This month marks two years since the Brexit vote, and in the intervening period, we have become fixated with the relationship between the UK and the EU. However, in many respects what is going on within the EU itself is potentially even more significant, and the next two years could be defining for the bloc.
Our fixation with potential exits from the EU/Eurozone began with Greece (Grexit) around 2010 and continued with Ireland, Portugal and even Spain (Spexit). The Italian president of the European Central Bank (ECB), Mario Draghi, sought to avert such crises with his ‘whatever it takes’ speech, effectively providing a verbal guarantee that acted to settle the markets.
Six years on from Draghi’s speech, the spotlight has been very much on Brexit and the state of the UK economy, rather than the state of the Eurozone. Indeed, since the referendum result, the Eurozone economy has been in something of a purple patch, putting the UK economy in the shade, and fears of Brexit-style anti-EU sentiment spreading to France and the Netherlands have failed to materialise.
However, in recent weeks some of the fundamental problems with the Eurozone have come back to the surface. Draghi’s guarantee in 2012 provided time and space to avert an immediate crisis, but the time wasn’t used to implement much-needed reforms within the bloc. When Grexit was on the agenda, some of the potential reforms being discussed included closer interaction, a banking union and greater fiscal transfers between member states. But none of this has actually been implemented.
Today, whilst the past two years have focused on the EU’s problems on its Western flank (i.e. the UK), the Eastern flank is arguably currently its biggest concern. Euroscepticism has become a major issue in places like Hungary and Poland.
Indeed, Hungary’s Prime Minister Viktor Orban recently said that Brussels is the new Moscow – inferring that it is a dictatorship against which his country has to battle. Meanwhile, Poland risks losing its EU voting rights in a dispute over issues with independence (or lack of) in its judiciary. The EU is also threatening to link budget payments to countries’ respect for the rule of law, which is causing tensions in various member states.
All of this puts the EU’s as we know it in some doubt, particularly at a time when countries like Germany have become more inward looking and therefore less likely to have an appetite for the kind of long-needed reforms, including closer integration, that France’s President Macron has recently been advocating. What is happening within Italy is also currently a considerable worry.

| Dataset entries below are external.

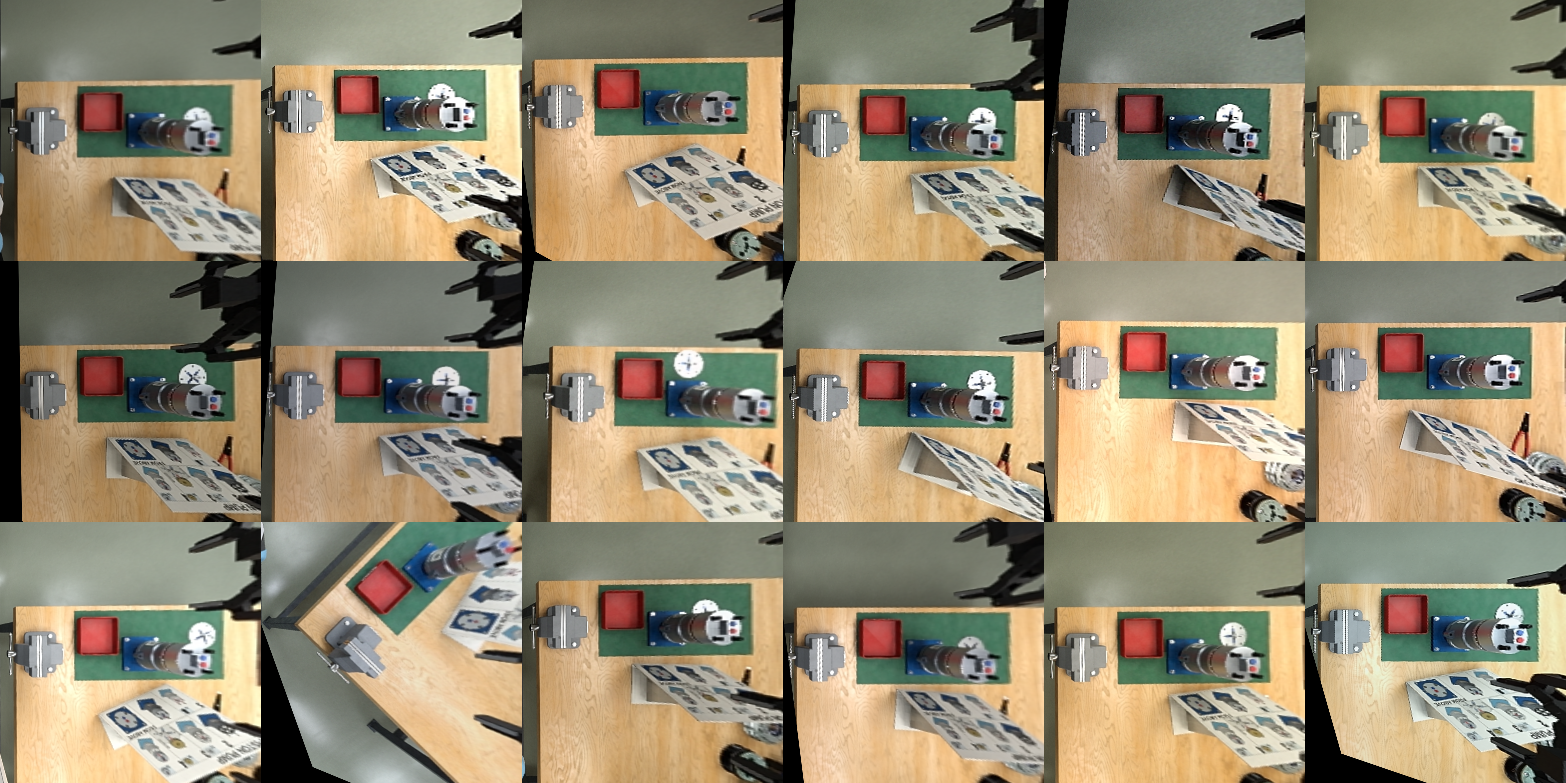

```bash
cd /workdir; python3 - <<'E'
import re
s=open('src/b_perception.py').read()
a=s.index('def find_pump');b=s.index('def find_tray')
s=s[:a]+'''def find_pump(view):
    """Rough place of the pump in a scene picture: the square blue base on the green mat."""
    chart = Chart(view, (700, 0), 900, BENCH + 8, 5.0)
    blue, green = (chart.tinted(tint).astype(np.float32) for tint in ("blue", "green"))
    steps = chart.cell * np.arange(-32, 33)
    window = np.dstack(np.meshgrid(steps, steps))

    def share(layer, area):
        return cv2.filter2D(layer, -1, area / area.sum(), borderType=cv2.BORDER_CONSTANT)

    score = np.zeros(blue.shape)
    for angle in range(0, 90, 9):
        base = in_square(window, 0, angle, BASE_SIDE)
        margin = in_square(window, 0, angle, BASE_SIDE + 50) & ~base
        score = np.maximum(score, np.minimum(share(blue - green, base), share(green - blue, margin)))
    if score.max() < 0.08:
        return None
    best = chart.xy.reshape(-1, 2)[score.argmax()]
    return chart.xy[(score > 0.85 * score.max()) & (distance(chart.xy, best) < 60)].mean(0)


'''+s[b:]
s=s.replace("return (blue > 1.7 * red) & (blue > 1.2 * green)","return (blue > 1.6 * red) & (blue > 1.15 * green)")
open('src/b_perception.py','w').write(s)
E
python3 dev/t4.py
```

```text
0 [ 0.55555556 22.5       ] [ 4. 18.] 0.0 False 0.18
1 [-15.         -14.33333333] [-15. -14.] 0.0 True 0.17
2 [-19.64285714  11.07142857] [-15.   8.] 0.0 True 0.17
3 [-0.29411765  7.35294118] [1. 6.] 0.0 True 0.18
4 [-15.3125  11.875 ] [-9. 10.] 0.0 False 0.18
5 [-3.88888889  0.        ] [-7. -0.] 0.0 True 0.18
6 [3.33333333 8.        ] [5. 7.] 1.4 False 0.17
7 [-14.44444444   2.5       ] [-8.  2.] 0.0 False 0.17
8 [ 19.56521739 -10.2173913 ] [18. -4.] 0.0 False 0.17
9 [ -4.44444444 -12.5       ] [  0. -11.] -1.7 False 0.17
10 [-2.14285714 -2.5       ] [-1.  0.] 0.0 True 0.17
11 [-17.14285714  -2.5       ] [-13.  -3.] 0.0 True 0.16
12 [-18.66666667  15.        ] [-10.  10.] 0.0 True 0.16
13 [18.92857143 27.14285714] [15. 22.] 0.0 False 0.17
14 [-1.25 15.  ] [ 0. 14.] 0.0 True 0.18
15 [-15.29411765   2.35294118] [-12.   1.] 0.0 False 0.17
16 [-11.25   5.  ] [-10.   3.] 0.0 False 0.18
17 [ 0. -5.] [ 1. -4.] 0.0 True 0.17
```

Italy has been in the crosshairs of financial market concerns of late due to political instability resulting from the prospect of anti-Europe, nationalist parties turning an election into a de-facto referendum on Italy’s membership of the Euro. This is fuel on the fire of ever-growing populism in Europe that will provide an ever-greater existential threat to the EU project. And it should be noted that Italy is not Greece; it is a much a larger beast as the Eurozone’s third largest economy. We know the havoc that Greece’s problems wreaked in the Eurozone – and it is a minnow compared to Italy. Late last week, political instability transferred from Italy to Spain, with the Spanish Prime Minister Mariano Rajoy being forced out of office in a motion of no confidence; further adding to uncertainty within the EU.
This month’s EU Council meeting is therefore hugely significant, and will look at some of the most pressing issues including the draft budget and needed reforms, as well as immigration and defence. One of the proposals is to reform aid arrangements, therefore moving around €30billion from eastern European countries, notably Poland and Hungary, to Spain, Greece and Italy. This is certainly a very contentious issue.
So, whilst Brexit is no doubt a significant schism that will present challenges to the Europe, it is perhaps akin to having a limb removed compared to the more fundamental problems at the heart of the bloc. Indeed, Italy was a founding member of the EU which was created as the EEC through the Treaty of Rome 1957. So, the focus in Europe will increasingly move to these issues and it will be extremely interesting to see what the next two years holds for the EU when reforms are badly-needed and the key players are increasingly less well positioned to make them.
From a Northern Ireland-perspective this means that we have a political vacuum at home, political disorder in the wider UK, and the prospect of an increasingly fragmented EU on our doorstep. When countries like America, Germany and Italy are increasingly putting their own interest firsts, it is increasingly clear that Northern Ireland needs to get its own house in order and start putting its economy and interests first.